Since 2016, the cultivation of the 30 acres of land has become faster thanks to the purchase of a small 30-horsepower Chinese tractor. A tractor that has solved the problem of manual labor shortages and replaced animal traction right at the crucial moments of the beginning of the rainy season. “Now the rains are limited to only three months a year and moreover they are not always regular,” notes the PIME Missionary. “This is also an alarming sign: nature sends warnings to man who no longer respects the laws of nature.” The land grows local cereals, millet, corn, beans, cassava, rice and fodder plants for animal feed.
Another challenge that the farm has decided to take on is the fight against desertification. From the very beginning a nursery of forest species was created, and it has been growing steadily. “In 2013 we produced 10,000 seedlings of Neems, a non-prickly tree native to the Indies, the following year 30,000, and arriving in 2017 another 45,000 seedlings,” affirms Bro. Ottorino, who however admits, with regret that this activity struggles to take off. “Unfortunately, farmers have other priorities to feed their families, and are not encouraged by institutions to plant trees. There is in fact no private ownership of land, so those who planted risk being unable to benefit from the fruits of their work. Moreover, state-run offices are slowed down by bureaucracy and do not receive the necessary funds for the purchase of plants.”
Animal husbandry occupies an important place on the farm. “The stables are home to 35 cattle and 60 sheep and goats. The pig sty with its 150 pigs rules over the rest. The poultry shed can hold up to 1,000 hens. Finally, we have 12 ponds that allow us to raise thousands of fish.” The farm has succeeded in triggering a circular economy, albeit with many difficulties, in a pre-desert band of the Sahel, where from February to May the temperature reaches 110 degrees in the shade…
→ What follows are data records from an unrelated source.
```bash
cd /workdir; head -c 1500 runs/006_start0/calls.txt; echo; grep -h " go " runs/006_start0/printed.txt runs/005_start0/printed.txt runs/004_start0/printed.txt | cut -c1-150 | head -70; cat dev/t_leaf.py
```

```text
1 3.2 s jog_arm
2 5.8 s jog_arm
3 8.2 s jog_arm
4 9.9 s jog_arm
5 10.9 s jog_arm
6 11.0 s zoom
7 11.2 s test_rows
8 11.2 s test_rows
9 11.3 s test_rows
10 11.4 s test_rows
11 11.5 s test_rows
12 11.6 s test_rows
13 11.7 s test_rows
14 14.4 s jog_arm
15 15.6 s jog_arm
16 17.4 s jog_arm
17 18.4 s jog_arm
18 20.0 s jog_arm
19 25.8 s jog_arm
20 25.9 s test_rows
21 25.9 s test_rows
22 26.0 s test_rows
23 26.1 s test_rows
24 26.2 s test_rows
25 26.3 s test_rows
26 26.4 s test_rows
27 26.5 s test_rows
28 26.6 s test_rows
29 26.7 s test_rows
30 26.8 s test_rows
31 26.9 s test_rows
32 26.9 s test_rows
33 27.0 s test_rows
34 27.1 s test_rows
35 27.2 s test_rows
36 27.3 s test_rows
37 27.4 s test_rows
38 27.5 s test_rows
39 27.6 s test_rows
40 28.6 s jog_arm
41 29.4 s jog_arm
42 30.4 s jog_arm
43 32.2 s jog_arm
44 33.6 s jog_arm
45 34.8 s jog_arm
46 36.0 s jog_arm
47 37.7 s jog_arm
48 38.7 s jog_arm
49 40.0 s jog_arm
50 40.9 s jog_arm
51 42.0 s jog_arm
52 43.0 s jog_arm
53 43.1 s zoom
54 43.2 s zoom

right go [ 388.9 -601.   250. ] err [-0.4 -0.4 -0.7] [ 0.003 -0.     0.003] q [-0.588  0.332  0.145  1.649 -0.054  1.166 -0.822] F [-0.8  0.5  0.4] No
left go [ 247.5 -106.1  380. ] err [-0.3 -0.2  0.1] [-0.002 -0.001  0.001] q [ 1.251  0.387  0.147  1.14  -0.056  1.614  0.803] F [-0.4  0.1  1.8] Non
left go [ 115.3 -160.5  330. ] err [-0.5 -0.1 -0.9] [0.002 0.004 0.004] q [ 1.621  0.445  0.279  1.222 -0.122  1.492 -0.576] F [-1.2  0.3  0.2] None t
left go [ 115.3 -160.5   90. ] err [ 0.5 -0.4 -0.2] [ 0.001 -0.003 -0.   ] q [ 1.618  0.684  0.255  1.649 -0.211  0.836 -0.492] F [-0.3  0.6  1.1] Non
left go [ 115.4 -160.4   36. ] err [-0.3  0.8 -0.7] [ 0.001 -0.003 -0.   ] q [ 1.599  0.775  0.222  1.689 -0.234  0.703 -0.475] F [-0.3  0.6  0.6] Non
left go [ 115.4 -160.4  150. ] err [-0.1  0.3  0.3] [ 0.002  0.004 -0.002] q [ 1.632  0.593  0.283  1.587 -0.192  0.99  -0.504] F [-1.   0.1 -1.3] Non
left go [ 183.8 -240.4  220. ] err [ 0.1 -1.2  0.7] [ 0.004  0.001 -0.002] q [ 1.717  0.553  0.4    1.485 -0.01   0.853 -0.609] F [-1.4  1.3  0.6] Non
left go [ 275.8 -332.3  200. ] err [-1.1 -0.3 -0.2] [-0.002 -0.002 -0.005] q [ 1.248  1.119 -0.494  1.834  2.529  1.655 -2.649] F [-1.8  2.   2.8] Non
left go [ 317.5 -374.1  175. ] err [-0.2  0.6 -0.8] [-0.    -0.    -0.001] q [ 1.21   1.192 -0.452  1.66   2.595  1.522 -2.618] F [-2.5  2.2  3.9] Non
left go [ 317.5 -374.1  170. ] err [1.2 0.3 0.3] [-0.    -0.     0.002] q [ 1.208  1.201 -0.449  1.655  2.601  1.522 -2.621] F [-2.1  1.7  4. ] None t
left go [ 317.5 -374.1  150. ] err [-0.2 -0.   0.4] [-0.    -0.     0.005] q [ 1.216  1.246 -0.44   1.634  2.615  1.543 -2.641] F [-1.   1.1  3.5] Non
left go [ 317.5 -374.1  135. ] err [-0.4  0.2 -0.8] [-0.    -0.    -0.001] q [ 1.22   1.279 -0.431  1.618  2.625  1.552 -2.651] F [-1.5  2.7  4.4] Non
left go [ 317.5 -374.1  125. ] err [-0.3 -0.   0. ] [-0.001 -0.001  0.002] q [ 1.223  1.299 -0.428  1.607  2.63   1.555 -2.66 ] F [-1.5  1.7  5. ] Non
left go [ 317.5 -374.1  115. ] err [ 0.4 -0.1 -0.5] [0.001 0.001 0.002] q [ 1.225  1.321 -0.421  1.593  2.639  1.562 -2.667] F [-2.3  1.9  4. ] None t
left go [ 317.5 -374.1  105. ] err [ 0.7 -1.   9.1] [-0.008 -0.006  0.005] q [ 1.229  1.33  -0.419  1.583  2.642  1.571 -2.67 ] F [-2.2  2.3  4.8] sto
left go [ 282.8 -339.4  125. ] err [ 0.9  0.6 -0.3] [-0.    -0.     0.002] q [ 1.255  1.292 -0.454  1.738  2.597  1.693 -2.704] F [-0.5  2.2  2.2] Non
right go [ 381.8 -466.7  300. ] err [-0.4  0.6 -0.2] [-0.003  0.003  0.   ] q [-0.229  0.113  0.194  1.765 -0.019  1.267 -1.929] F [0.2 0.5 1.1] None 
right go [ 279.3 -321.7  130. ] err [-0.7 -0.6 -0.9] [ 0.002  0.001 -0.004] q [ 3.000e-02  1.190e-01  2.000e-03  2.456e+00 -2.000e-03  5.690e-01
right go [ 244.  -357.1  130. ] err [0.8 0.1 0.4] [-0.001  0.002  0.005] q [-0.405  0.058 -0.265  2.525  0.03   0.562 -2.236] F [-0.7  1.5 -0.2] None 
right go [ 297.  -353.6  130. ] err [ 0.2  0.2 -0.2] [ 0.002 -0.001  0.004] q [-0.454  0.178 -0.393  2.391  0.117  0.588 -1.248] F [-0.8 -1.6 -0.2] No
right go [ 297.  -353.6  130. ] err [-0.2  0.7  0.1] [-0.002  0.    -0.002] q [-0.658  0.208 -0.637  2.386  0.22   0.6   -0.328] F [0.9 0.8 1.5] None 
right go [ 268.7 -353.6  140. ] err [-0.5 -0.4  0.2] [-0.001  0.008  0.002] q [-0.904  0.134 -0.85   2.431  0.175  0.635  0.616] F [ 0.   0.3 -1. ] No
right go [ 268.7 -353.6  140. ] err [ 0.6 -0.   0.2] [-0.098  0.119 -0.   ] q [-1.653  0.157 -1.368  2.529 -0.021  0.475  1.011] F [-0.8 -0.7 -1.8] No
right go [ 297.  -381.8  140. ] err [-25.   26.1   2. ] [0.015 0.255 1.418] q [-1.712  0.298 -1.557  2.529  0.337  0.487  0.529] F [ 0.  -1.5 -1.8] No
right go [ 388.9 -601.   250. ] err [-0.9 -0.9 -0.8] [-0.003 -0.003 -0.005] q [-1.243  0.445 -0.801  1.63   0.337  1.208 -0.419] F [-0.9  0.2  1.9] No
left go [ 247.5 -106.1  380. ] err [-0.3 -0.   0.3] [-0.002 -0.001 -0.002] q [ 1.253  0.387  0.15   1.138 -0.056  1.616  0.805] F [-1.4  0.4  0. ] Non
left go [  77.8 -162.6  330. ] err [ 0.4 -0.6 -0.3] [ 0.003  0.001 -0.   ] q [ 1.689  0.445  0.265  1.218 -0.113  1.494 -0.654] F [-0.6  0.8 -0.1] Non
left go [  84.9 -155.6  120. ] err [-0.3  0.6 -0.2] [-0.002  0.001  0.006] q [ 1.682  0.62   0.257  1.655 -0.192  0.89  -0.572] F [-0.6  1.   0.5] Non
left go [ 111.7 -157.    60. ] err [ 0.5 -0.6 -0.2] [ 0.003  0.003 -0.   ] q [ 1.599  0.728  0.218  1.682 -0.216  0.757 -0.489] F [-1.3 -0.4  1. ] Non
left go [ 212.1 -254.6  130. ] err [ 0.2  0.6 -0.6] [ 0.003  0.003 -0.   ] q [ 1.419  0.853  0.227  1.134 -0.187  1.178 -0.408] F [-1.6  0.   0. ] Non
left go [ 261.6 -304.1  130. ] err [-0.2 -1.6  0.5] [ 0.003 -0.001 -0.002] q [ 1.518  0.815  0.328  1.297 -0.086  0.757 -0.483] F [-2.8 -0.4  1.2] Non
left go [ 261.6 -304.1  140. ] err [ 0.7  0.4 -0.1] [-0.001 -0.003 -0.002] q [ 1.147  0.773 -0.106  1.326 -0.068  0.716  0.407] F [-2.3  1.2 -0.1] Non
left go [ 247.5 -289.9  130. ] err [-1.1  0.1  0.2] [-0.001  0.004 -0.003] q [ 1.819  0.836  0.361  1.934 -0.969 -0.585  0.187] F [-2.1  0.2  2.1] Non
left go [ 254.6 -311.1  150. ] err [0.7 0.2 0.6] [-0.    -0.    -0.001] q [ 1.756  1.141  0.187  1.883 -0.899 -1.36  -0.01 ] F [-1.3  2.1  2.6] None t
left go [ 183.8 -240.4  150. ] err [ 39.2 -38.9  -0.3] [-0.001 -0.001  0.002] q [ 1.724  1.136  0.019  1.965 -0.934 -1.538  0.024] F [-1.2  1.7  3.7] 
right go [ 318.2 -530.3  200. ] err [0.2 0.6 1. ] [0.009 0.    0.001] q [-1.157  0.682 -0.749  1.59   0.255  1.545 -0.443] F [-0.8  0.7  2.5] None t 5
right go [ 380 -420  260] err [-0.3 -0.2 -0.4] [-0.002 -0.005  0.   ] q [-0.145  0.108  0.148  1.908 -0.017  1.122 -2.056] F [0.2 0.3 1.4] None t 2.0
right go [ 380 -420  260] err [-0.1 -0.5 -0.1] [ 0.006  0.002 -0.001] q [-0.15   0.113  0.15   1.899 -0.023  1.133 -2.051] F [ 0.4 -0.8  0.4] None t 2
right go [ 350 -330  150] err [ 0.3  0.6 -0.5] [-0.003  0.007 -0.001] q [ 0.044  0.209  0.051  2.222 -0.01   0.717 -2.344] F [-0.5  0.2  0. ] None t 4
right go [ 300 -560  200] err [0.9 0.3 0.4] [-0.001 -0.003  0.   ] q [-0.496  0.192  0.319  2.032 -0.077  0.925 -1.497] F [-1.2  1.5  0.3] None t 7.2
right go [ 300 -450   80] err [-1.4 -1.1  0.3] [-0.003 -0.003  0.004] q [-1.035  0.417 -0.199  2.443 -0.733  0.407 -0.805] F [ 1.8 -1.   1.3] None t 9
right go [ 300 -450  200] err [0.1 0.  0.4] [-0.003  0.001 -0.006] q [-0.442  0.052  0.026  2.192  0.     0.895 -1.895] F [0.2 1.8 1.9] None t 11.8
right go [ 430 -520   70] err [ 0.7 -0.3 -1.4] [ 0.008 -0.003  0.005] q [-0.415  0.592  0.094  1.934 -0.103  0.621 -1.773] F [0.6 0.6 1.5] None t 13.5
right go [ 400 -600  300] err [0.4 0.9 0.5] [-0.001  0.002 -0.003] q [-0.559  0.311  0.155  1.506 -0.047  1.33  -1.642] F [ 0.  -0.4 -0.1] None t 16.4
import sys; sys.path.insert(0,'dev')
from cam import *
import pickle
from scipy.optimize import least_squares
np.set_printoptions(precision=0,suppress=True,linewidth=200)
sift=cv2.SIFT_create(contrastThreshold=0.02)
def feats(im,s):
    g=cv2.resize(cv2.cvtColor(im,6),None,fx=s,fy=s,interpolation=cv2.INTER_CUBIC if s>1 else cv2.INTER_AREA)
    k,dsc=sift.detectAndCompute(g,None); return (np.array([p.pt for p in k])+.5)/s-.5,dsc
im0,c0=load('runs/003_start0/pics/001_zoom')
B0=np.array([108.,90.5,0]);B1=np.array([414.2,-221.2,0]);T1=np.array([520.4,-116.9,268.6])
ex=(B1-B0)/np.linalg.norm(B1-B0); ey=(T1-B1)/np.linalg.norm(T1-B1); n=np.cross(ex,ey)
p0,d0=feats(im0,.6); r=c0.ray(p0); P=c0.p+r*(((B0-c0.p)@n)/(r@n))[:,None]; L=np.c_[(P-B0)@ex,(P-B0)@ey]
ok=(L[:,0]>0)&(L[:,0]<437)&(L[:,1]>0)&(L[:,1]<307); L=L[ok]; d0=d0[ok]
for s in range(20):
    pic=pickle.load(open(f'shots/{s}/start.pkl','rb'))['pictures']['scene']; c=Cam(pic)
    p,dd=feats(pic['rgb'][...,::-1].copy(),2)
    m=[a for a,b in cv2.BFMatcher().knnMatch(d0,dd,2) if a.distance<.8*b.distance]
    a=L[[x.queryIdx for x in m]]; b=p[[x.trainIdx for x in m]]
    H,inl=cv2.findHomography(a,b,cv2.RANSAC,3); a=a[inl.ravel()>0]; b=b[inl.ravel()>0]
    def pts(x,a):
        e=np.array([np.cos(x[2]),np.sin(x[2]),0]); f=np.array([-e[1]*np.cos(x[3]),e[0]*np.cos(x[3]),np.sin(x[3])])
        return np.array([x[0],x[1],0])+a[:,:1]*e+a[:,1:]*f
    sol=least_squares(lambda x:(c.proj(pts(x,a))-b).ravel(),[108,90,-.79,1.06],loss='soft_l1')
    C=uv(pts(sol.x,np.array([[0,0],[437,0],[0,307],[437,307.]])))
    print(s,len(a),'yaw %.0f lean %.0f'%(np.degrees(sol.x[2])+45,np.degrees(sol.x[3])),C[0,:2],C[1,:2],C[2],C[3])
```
“The goal is self-sufficiency and, hopefully, one day it will be profitable,” explains Bro. Ottorino. “Despite the threat of Boko Haram complicating the situation, the farm is offering employment to about 20 young heads of families. And this is not a little thing. Another fundamental objective is the training of young farmers, organized in cooperatives with the support of Caritas. Every year about 100 young people go to the farm to be trained in new agricultural techniques.” Bro. Ottorino goes on optimistically: “The small improvements we introduce among the population allow us to hope for a better future. When a farmer has learned to improve his land using organic fertilizer from his animals, he has acquired much more than a degree. He earned the right to defeat hunger. And this is a great achievement for himself and for the community.”